Düşün!
Mutluyum, mutlusun, mutluyuz. Umutluyum, umutlusun, umutluyuz. Mutlu muyuz? Umutlu muyuz? Sorular, sorular, sorular… Mutlu olmak için...
Mutluyum, mutlusun, mutluyuz. Umutluyum, umutlusun, umutluyuz. Mutlu muyuz? Umutlu muyuz? Sorular, sorular, sorular…
Mutlu olmak için ne yapıyoruz, umutlu olmak için ne yapıyoruz?
“Bu kadar şevk kaçırıcı gelişmeler varken, dünya almış başını olumsuzluklara doğru ilerlerken biz nasıl umutlu olalım?” dediğinizi duyar gibiyim. Haksızsınız diyemiyorum. Ama biz yine de duruma bir bakalım; sizi ne mutlu ediyor bunları düşündünüz mü? Ciddi anlamda ama. Ya da en çok neler mutsuz kılıyor? Sizi mutsuz kılan olayın kendisi mi, düşünce tarzınız mı, bakış açınız mı?
Mesela güne gözünüzü sağlıklı açtınız diye, sevdikleriniz yanınızda diye, onlar da sağlıklı olduğu için mutlu hissettiniz mi kendinizi? Ya da sevdiğiniz bir yemeği yiyebiliyor olmanız sizi mutlu kıldı mı hiç? Ya yiyemiyor olsaydınız? Yok, yiyemiyorsunuz ya da var ama sağlığınız yemenize müsaade etmiyor. Hiç düşündünüz mü?
Vehbi Koç ne güzel söylemiş;
Dostum,
Evin varsa bir sıfır koymalısın varlıklar hanene,
İşin varsa bir sıfır daha koymalısın,
İş seninse üç sıfır daha koymalısın,
İşin iyi gidiyorsa üç sıfır daha,
Araban varsa bir sıfır daha,
Yazlığın varsa bir sıfır daha,
Daha sıralanabilir sıfırlar hanesi…
Ancak sağlığın varsa, bir koyarsın başına,
Bütün sıfırlar anlamlı bir değere ulaşır.
Yoksa sonuç sıfırdır, hiç uğraşmayasın boş yere.
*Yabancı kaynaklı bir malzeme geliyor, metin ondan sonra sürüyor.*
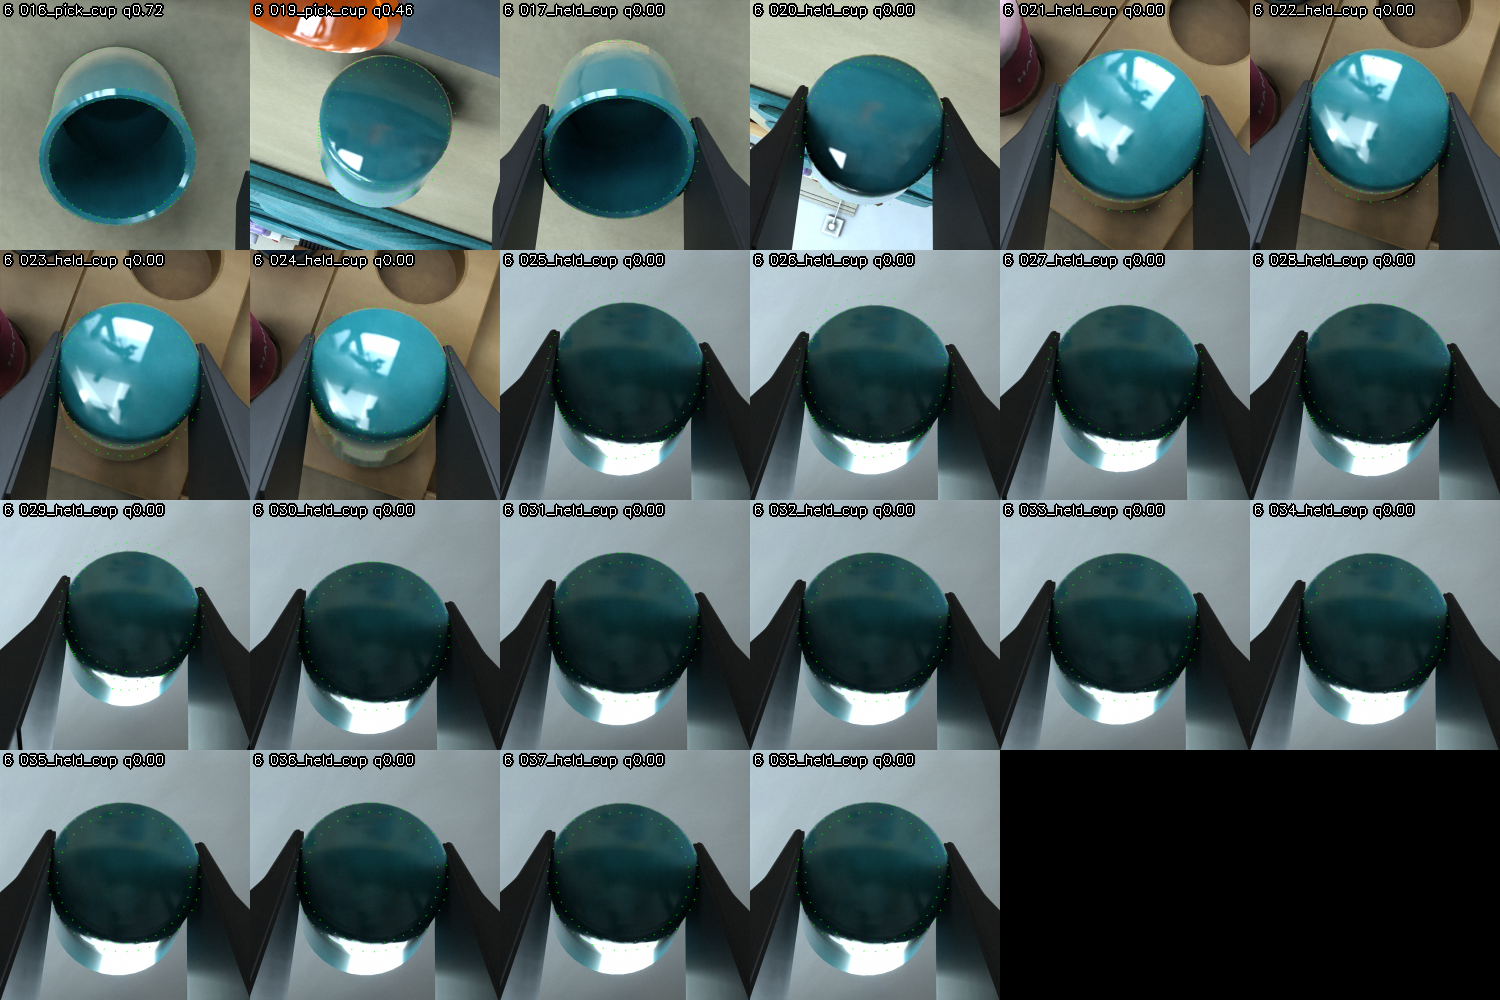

İnsanlar hoşlandığı şeyleri yaparken mutlu oluyorlar. Bir resim yaparken ya da sanat eserini izlerken. Bir müzik aletini çalarken ya da bir ustadan bir yapıtı dinlerken. Bir kitap okurken ya da okuduğu bir kitabın sinemaya uyarlanmış halini izlerken. Yani insanlar üretirken ve üretileni izlerken, ortaya bir şey koyma çabasını ve onun sonucunu irdelerken mutlu oluyor. Herkese Bilim Teknoloji Dergisi’nin 147’nci Sayısında verilen bilimsel bir yazıya göre güzel bir sanat eseri beynimizde mutluluk duygusunu uyandırıyor. Yani estetik bir uyaranın varlığı bizi mutlu kılıyor. Bunu şöyle de yorumlayabiliriz kanımca, sanatla ve estetikle ilgilenmek bizi diğer olumsuzluklardan soyutlayıp mutlu kılıyor. Ne dersiniz bu noktada bize düşen biraz daha sanatla iç içe olmak mı?
Umudunuzu kıran ne? “Umudunuzu kırmayın, daha çok düşünün” diyor Doğan Kuban. Bu da bir bakış açısı ve de dikkate alınası bence…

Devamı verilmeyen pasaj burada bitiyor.